Rickets (Mabel), the old nurse of Frank Osbaldistone.—Sir W. Scott, Rob Roy (time, George I.).
Riderhood (Rogue), the villain in Dickens’s novel of Our Mutual Friend (1864).
Rides on the Tempest and Directs the Storm. Joseph Addison, speaking of the duke of Marlborough and his famous victories, says that he inspired the fainting squadrons, and stood unmoved in the shock of battle:
So when an angel by divine command,
With rising tempests shakes a guilty land,
Such as of late o’er pale Britannia past,
Calm and serene he drives the furious blast;
And, pleased th’ Almighty’s orders to perform,
Rides on the tempest and directs the storm.
The Campaign (1705).
Ridicule (Father of). François Rabelais is so styled by Sir Wm. Temple (1495-1553).
Ridolphus, one of the band of adventurers that joined the crusaders. He was slain by Argantês (bk. vii.)—Tasso, Jerusalem Delivered (1575).
Rienzi (Nicolo Gabrïni) or Cola di Rienzi, last of the tribunes, who assumed the name of “Tribune of Liberty, Peace and Justice” (1313-1354).
*** Cola di Rienzi is the hero of a novel by Lord Bulwer Lytton, entitled Rienzi, or The Last of the Tribunes (1849).

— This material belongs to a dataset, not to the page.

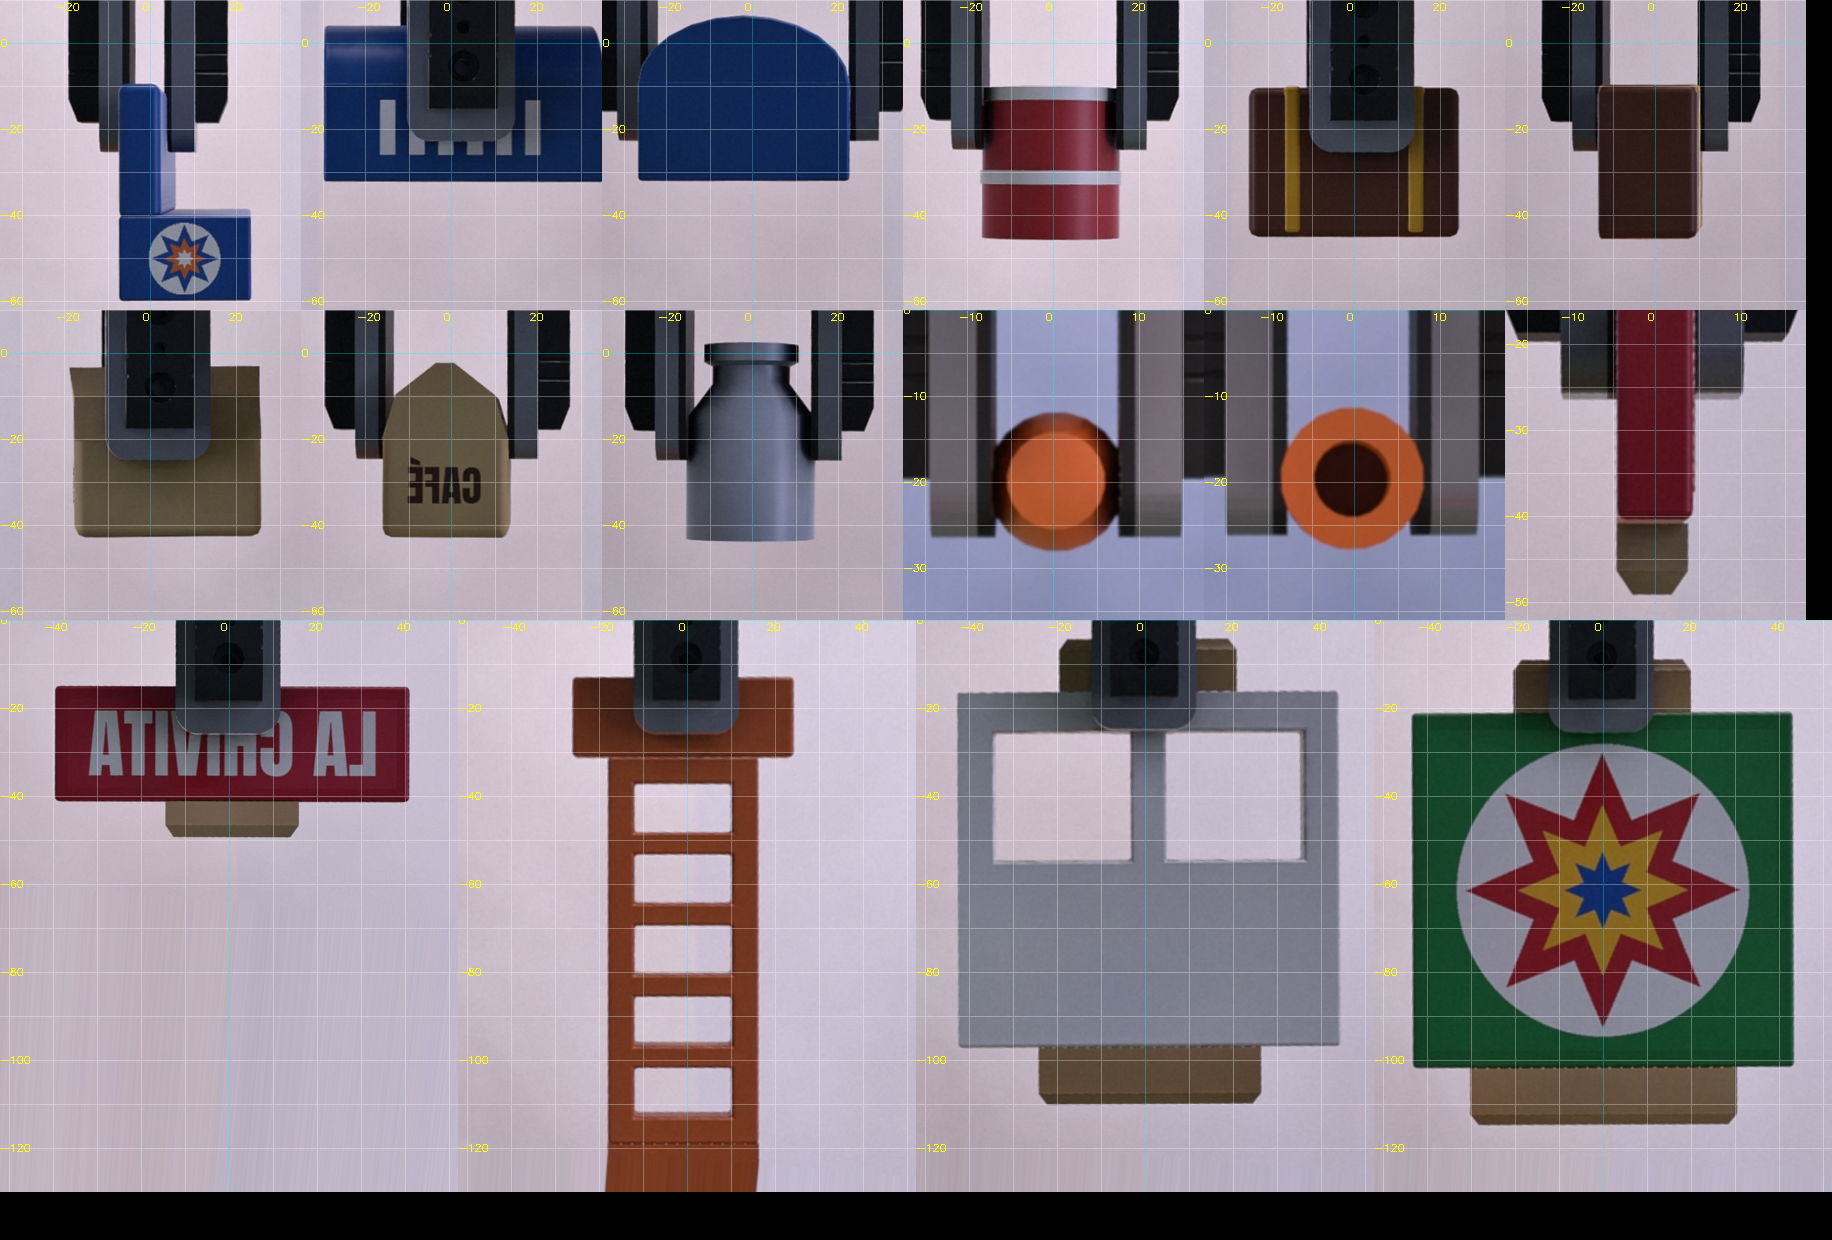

Rienzi, an opera by Wagner (1841). It opens with a number of the Orsini breaking into Rienzi’s house, in order to abduct his sister, Irēnê, but in this they are foiled by the arrival of the Colonna and his followers. The outrage provokes a general insurrection, and Rienzi is appointed leader. The nobles are worsted, and Rienzi becomes a senator; but the aristocracy hate him, and Paolo Orsini seeks to assassinate him, but without success. By the machinations of the German emperor and the Colonna, Rienzi is excommunicated and deserted by all his adherents. He is ultimately fired on by the populace and killed on the steps of the capitol.—Libretto by J. P. Jackson.
Rienzi (The English), William with the Long Beard, alias Fitzosbert (*-1196).